Gaya hidup: Jika Anda minum terlalu banyak alkohol, hal ini dapat mempengaruhi kemampuan Anda untuk mendapatkan dan mempertahankan ereksi. Dalam jangka panjang, hal itu dapat mengganggu produksi hormon pria testosteron, yang dapat mengurangi dorongan seksual dan hasrat (libido).



Merokok dapat merusak pembuluh darah dan meningkatkan risiko masalah ereksi. Demikian pula, secara fisik tidak aktif, yang memberikan kontribusi kepada masyarakat menderita lemah jantung, dapat meningkatkan kemungkinan Anda mengalami impotensi. Impotensi bisa menjadi tanda peringatan awal bahwa Anda berisiko penyakit jantung koroner (arteri yang kearah jantung menyempit).

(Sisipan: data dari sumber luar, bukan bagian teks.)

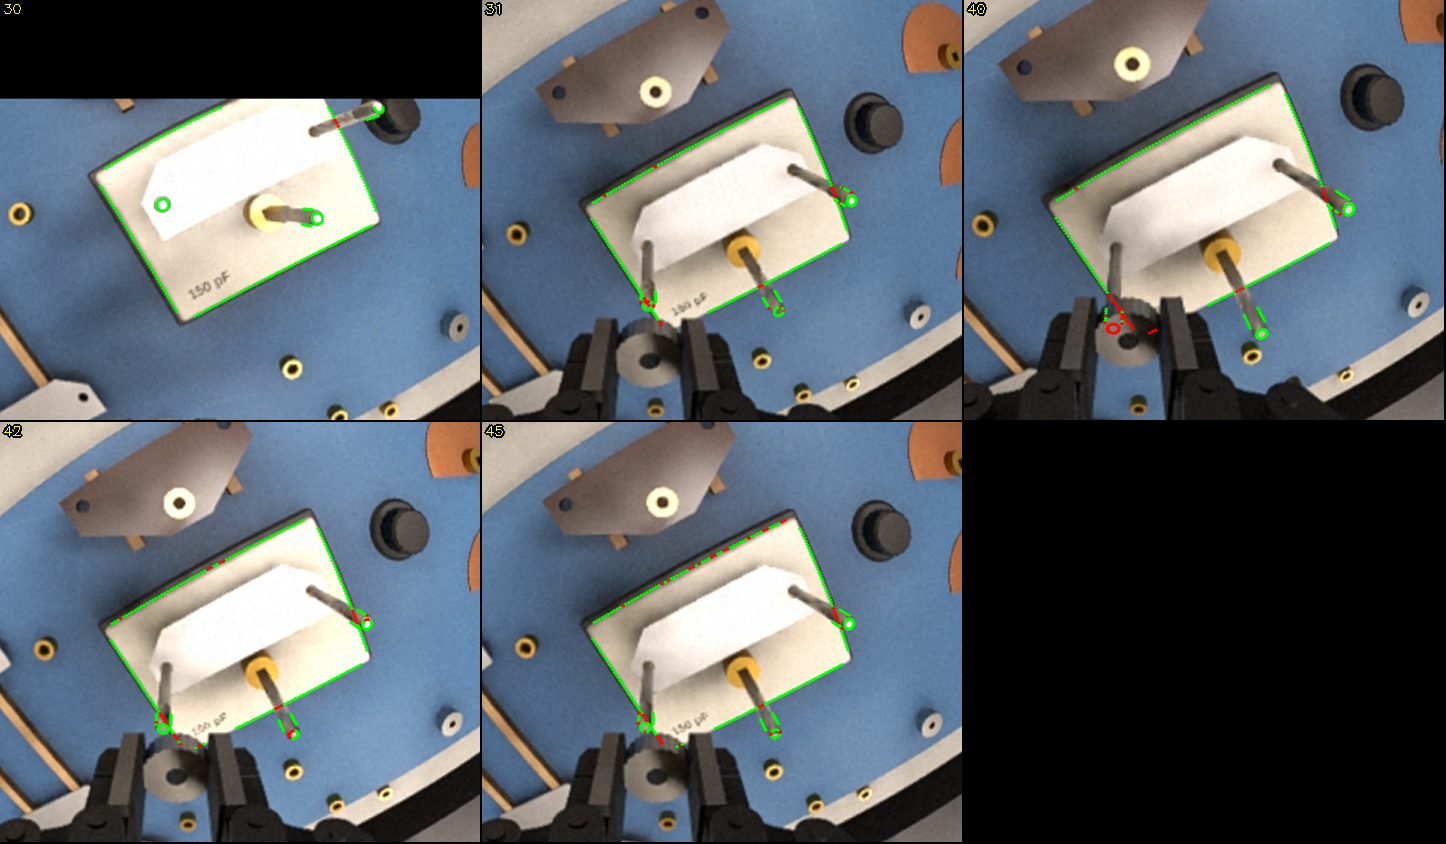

Banyak laki-laki perlu lebih besar stimulasi taktil ketika mereka sudah tua. Anda mungkin ingin mempertimbangkan perubahan dalam pemanasan seksual dan teknik untuk memastikan ereksi yang berkelanjutan.



Faktor-faktor lain: – Alkoholisme, cedera panggul, multiple sclerosis, dan produksi testosterone di bawah tingkat normal dapat menyebabkan disfungsi ereksi.

Setelah Anda mengetahui penyebab dari masalah impotensi,  dapat lebih mudah untuk menyembuhkan secara alami tanpa efek samping. 



Pengobatan Impotensi



Metode Totok Darah adalah salah satu cara efektif untuk masalah impotensi dan lemah syahwat. Pada penderita akan dilakukan terapi perbaikan sistem syaraf dan melancarkan aliran darah di seluruh tubuh terutama aliran darah dari jantung dan yang berkaitan dengan alat vital.

Selain itu bagi pasien akan diberikan obat herbal untuk meningkatkan daya seksual agar memiliki stamina yang prima untuk melakukan hubungan intim

Terapi ini bertujuan meningkatkan daya seksual pria. Selain itu terapi ini bertujuan mengobati lemah syahwat, impotensi, mani encer, ejakulasi dini dan keluhan pria lainnya.